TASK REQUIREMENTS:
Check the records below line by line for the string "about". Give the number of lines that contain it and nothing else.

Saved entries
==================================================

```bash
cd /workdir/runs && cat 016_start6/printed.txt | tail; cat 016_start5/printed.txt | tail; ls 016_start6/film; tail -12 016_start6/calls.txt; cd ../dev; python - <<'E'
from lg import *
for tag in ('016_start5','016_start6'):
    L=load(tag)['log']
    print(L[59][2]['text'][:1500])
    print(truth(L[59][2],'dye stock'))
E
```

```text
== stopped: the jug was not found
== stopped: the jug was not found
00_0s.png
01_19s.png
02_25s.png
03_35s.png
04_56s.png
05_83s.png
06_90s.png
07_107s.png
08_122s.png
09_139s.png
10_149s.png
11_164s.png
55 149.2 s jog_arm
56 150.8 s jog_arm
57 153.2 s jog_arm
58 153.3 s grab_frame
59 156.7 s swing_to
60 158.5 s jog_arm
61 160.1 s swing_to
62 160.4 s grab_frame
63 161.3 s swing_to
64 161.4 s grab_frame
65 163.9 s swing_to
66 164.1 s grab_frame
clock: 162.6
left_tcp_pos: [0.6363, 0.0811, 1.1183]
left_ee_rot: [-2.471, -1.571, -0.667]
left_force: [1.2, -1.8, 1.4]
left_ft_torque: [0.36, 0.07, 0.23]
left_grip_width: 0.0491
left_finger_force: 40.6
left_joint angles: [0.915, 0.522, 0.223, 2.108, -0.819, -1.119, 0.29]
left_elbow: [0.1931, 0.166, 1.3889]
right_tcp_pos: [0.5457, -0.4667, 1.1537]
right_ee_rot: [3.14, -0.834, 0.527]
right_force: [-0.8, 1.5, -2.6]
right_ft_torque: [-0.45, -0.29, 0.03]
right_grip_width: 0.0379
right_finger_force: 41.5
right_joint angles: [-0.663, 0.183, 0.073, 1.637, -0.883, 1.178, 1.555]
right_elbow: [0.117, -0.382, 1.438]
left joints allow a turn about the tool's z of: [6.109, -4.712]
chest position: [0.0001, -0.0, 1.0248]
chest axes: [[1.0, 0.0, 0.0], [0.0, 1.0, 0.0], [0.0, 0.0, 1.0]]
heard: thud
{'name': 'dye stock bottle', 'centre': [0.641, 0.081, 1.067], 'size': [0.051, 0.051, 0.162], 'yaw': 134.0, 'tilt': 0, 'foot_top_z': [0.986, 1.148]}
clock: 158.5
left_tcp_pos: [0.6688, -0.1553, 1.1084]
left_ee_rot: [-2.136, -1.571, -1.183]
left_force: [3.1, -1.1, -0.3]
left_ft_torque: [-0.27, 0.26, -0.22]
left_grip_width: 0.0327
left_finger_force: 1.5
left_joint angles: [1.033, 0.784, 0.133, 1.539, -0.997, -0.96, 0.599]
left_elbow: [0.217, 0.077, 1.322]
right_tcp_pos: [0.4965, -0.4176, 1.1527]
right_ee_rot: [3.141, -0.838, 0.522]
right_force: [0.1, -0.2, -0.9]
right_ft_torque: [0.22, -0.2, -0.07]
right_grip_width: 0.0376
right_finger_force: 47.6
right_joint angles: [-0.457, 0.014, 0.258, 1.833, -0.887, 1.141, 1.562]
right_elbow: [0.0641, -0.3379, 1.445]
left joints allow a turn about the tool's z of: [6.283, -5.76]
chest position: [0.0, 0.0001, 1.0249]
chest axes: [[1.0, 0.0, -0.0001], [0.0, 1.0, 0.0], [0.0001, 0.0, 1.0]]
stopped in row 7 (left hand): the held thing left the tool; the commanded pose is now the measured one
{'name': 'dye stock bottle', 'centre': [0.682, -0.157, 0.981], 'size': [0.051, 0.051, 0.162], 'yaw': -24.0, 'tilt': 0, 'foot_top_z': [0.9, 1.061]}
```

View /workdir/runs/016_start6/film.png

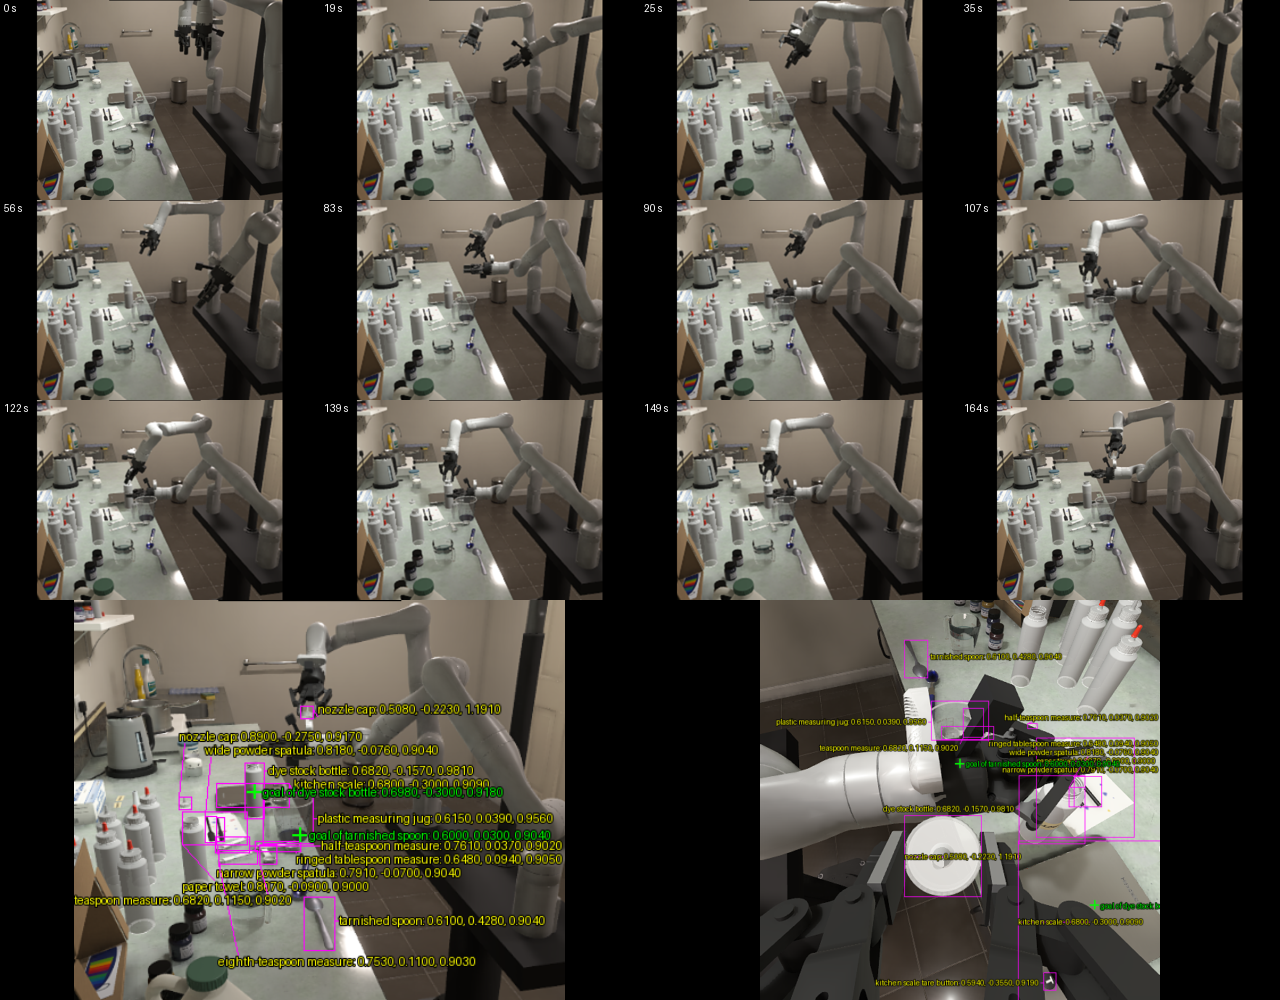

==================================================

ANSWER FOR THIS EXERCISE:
2